Our patient met ACR diagnostic criteria for primary Sjogren’s syndrome (pSS) during his most recent hospitalization. While secondary ITP in patients with pSS may be relatively common [20], secondary TTP in a male patient with pSS is exceedingly rare. The recent review by Carvalho et al. identified 18 patients with SS and TTP [21]. pSS was observed in 16/18 (88.9%) with a similar female predominance (15/18, 83%) to patients with both ITP and TTP. In most cases they reviewed, SS preceded TTP. This may fit the timeline of our patient, as he was presumed to have an autoimmune condition at his first presentation that was likely to be pSS and later diagnosed during the subsequent hospitalization.

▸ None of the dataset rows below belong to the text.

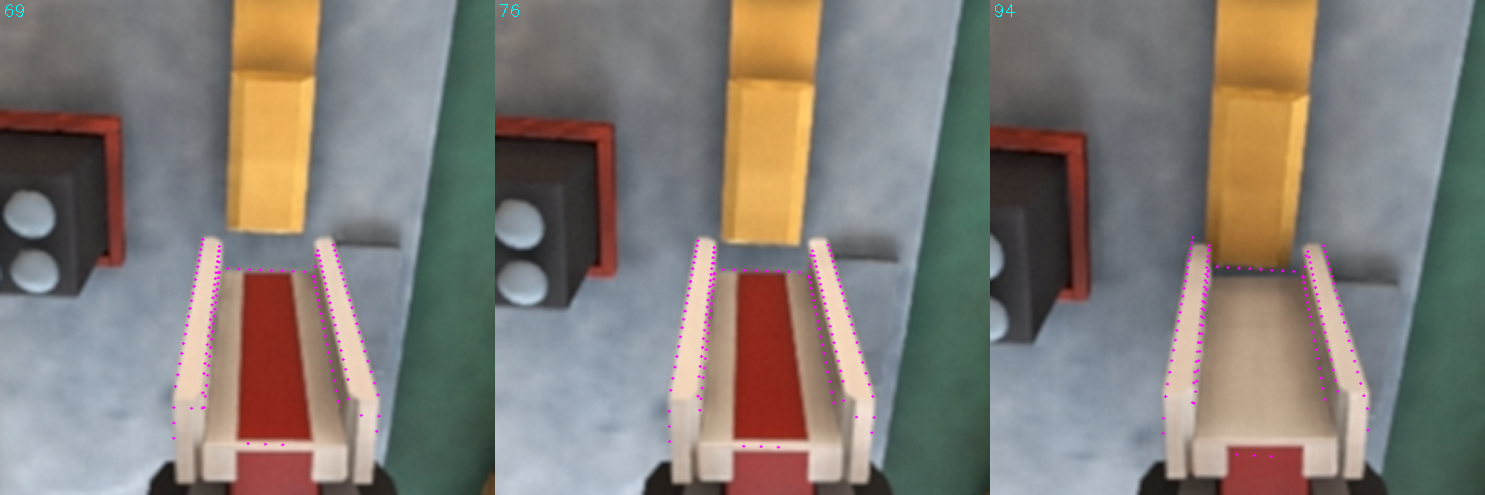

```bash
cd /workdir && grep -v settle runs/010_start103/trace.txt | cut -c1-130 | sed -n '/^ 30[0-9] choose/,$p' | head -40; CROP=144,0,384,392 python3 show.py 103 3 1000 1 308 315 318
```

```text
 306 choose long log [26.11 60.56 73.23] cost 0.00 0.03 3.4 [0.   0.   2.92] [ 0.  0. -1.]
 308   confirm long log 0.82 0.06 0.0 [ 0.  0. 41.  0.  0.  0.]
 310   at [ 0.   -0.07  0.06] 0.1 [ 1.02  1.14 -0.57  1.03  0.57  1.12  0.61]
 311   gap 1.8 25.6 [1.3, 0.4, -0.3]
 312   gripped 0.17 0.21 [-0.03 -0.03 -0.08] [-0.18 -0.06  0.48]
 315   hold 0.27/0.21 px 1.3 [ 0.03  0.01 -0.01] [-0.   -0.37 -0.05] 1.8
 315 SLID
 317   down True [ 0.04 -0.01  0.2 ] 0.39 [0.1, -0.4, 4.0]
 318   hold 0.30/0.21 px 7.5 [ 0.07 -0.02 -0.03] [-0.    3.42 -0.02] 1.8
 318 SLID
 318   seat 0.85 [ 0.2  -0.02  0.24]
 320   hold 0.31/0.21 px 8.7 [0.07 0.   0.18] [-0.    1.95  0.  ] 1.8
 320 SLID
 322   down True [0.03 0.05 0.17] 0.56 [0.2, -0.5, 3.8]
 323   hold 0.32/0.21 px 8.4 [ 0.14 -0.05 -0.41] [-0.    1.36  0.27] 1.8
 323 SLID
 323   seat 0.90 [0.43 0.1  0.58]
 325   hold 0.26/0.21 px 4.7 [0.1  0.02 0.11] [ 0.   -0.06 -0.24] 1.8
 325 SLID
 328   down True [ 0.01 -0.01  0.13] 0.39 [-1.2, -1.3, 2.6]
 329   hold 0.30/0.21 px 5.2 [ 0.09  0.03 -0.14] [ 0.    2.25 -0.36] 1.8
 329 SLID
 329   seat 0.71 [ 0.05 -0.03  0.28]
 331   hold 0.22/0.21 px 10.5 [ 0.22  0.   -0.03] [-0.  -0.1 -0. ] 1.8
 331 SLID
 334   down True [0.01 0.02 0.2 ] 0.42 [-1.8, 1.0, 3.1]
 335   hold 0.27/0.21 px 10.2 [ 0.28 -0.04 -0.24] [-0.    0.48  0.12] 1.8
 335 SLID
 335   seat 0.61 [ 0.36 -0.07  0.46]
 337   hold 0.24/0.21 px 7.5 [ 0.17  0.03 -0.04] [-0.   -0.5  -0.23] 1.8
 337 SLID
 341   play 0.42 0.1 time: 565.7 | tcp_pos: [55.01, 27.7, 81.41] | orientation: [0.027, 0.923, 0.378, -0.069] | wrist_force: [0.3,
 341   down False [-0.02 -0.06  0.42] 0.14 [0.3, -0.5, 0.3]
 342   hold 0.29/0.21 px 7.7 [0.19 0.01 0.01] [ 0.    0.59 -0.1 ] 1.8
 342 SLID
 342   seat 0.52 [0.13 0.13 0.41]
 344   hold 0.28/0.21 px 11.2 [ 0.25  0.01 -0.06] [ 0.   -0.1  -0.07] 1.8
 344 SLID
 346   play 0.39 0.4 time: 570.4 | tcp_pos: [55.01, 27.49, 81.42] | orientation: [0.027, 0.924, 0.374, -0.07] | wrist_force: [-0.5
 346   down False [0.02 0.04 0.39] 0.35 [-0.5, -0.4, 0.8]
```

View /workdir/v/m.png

Due to the increased co-occurrence of both ITP and TTP in patients with autoimmune conditions, HIV, or pregnancy, it has been hypothesized that there may be some shared pathophysiologic factors such as redundancy of the immune system or a mixed immune thrombocytopenia syndrome that connects the two conditions [13, 22]. A recent article described 19 novel autoantibodies in Sjogren’s syndrome [23] that may further explain the connection between ITP, TTP, and secondary autoimmune conditions.

To our knowledge, this is the first case of sequential ITP and TTP associated with pSS, and it notably occurred in a man. One key lesson is the utility of the PLASMIC score, especially for patients that “do not read the textbook.” It may be very tempting to dismiss a diagnosis of TTP in a patient with ITP or any other condition that can explain isolated thrombocytopenia. More generally, it can also be tempting to dismiss a diagnosis of TTP in a patient who is not in the “usual” demographic for TTP, as TTP is over-represented in females, black females, and most often afflicts such patients who are in their thirties and forties [24].

While the specificity of the PLASMIC score is moderate, the sensitivity is high. High sensitivity tests and scoring systems can be particularly useful when your goal is not to miss a high stakes diagnosis, especially when the therapy is relatively safe. Given TTP’s stakes, urgency, and bespoke treatment, this case underscores the importance of treating empirically with TPE as soon as possible when the PLASMIC score is high—even when one or more patient characteristics or diagnoses tempt you to reconsider.

Data Availability

No data sets were used other than the patient’s medical record.

Conflicts of Interest

The authors declare that they have no conflicts of interest.